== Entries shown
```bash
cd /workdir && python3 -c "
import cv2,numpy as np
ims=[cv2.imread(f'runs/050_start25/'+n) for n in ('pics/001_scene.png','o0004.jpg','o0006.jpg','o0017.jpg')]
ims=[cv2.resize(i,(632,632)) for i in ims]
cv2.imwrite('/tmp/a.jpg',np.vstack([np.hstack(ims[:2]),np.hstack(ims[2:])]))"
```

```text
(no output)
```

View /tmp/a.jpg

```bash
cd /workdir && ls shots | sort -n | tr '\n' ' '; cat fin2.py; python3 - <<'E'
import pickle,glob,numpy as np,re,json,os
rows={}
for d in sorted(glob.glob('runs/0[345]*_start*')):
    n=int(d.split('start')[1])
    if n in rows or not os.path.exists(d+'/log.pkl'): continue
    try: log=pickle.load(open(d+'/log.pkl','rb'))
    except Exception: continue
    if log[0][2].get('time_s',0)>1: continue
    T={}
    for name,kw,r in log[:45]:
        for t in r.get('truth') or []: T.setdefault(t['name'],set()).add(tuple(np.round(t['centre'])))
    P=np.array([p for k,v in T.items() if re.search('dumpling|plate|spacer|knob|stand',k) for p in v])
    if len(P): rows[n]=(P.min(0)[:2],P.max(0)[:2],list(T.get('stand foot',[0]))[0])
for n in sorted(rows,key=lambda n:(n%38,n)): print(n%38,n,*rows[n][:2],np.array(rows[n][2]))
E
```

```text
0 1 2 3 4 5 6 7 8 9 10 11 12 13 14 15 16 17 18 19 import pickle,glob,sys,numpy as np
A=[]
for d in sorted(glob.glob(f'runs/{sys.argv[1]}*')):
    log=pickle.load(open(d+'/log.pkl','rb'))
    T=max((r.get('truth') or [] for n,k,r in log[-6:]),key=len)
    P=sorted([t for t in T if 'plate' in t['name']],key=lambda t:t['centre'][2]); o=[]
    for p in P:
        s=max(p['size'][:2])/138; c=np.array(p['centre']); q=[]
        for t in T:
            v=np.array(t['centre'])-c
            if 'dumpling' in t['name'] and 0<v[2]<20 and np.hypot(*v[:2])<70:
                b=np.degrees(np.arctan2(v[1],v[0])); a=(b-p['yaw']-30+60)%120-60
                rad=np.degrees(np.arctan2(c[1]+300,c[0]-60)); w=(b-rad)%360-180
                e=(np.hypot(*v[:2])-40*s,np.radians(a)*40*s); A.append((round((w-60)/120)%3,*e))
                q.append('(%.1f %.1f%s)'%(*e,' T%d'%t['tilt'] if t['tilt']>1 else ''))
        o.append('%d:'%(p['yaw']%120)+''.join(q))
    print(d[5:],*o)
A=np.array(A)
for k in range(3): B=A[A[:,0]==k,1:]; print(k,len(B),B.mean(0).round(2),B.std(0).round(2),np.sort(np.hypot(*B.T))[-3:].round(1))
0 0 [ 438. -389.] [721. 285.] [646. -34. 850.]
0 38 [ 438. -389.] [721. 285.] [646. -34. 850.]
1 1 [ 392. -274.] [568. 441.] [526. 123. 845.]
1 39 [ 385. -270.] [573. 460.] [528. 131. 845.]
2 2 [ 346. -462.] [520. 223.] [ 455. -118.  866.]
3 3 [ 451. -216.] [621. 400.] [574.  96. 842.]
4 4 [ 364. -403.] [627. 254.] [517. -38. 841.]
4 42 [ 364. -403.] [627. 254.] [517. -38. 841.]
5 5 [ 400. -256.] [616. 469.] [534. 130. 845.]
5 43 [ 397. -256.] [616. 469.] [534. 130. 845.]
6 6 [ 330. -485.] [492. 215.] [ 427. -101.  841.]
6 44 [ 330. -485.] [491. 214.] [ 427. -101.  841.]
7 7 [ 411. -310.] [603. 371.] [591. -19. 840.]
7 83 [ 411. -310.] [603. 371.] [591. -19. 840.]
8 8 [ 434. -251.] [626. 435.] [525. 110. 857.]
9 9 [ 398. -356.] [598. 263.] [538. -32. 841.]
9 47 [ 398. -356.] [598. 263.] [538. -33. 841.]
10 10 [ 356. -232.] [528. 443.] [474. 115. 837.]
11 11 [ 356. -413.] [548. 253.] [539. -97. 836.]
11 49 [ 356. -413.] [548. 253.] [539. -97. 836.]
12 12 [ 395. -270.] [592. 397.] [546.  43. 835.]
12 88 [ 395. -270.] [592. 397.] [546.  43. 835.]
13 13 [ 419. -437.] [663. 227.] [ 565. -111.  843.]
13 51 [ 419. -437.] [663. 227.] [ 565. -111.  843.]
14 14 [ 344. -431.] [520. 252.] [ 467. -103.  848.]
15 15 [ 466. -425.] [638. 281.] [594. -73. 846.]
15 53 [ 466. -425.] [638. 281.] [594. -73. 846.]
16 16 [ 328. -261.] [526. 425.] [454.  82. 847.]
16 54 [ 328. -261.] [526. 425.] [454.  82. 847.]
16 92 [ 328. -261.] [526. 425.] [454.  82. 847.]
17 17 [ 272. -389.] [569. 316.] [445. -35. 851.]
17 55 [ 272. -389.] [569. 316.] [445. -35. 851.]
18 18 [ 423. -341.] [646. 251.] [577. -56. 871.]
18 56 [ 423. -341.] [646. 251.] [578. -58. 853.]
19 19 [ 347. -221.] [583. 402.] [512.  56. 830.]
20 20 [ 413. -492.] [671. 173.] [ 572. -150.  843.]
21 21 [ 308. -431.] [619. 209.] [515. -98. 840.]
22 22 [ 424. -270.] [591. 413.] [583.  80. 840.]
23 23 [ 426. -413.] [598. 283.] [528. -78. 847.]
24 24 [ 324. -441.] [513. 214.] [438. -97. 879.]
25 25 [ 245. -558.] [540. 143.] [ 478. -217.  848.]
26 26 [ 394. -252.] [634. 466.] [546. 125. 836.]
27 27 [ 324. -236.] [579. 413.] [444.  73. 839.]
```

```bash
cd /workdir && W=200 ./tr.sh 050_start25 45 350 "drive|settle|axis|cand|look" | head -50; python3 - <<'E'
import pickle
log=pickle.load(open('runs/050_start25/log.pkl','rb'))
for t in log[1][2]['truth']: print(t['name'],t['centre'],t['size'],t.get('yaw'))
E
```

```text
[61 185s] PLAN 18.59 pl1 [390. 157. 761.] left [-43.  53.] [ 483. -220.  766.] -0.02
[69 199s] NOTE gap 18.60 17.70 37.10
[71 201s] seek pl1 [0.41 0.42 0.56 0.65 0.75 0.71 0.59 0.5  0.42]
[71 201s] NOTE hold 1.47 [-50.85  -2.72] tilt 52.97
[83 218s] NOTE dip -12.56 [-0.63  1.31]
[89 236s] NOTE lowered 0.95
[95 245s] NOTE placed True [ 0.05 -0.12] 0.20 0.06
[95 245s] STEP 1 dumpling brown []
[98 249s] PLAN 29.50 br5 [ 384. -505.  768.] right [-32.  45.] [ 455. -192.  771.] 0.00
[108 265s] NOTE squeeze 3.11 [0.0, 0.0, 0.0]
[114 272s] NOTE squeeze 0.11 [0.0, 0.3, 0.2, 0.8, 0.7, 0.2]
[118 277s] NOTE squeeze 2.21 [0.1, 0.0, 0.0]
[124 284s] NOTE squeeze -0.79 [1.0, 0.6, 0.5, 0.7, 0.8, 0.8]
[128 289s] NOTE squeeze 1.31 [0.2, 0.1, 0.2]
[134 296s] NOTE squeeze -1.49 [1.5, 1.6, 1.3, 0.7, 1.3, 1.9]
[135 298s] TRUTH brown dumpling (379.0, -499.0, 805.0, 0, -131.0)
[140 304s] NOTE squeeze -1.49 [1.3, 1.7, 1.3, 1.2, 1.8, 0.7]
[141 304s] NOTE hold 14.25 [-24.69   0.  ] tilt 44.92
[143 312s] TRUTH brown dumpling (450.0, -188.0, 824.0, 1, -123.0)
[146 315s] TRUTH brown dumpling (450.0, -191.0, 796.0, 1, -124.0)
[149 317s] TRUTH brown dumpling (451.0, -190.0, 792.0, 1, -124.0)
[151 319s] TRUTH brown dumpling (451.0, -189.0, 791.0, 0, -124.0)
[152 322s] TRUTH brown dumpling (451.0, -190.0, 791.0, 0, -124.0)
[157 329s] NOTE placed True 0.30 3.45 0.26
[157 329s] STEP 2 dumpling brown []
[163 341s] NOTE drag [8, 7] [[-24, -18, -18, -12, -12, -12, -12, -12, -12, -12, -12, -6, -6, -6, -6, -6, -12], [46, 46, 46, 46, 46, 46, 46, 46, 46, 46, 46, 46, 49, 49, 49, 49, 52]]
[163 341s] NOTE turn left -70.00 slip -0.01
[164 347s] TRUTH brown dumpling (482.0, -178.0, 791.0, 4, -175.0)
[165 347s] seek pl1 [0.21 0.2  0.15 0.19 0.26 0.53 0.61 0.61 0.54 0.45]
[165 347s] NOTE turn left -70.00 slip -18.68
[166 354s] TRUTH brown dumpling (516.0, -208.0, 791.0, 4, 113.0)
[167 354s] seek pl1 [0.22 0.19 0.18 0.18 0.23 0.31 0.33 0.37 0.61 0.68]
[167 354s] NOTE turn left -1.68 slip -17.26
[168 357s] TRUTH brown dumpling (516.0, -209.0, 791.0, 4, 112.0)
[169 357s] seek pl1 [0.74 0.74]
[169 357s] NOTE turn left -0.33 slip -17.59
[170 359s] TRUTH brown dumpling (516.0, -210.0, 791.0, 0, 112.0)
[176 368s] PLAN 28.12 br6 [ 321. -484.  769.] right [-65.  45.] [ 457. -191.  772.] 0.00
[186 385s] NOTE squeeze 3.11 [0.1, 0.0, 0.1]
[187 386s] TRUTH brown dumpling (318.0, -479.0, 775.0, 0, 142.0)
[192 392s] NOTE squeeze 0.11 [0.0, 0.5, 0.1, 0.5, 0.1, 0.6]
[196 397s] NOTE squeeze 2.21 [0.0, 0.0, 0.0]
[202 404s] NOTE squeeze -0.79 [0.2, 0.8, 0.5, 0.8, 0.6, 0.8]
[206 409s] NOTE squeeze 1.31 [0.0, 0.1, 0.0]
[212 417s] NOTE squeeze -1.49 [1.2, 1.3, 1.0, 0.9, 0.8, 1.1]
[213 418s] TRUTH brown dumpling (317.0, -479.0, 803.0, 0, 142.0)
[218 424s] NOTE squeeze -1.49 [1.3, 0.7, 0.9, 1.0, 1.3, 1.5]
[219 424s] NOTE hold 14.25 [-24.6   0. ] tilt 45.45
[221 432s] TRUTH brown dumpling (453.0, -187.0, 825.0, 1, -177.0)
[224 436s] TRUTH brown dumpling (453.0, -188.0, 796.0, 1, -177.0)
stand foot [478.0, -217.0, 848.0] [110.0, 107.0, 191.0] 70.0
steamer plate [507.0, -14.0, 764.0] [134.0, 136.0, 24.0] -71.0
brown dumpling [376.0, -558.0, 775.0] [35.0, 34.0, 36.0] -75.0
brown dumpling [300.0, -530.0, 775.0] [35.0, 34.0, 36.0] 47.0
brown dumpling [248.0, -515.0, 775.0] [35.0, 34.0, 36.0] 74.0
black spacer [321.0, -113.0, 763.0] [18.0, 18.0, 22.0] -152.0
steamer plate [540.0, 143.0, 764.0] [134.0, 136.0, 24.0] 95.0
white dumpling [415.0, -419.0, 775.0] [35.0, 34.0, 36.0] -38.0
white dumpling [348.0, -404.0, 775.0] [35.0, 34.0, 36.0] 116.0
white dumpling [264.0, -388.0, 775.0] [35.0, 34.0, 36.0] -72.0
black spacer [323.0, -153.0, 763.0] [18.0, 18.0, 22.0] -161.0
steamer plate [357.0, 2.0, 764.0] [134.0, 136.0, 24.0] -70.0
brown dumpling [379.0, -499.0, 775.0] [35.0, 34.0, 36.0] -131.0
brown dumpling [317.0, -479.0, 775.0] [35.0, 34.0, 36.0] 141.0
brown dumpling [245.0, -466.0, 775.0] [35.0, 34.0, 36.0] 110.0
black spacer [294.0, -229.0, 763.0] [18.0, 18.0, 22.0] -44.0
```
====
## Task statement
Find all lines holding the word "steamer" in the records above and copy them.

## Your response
steamer plate [507.0, -14.0, 764.0] [134.0, 136.0, 24.0] -71.0
steamer plate [540.0, 143.0, 764.0] [134.0, 136.0, 24.0] 95.0
steamer plate [357.0, 2.0, 764.0] [134.0, 136.0, 24.0] -70.0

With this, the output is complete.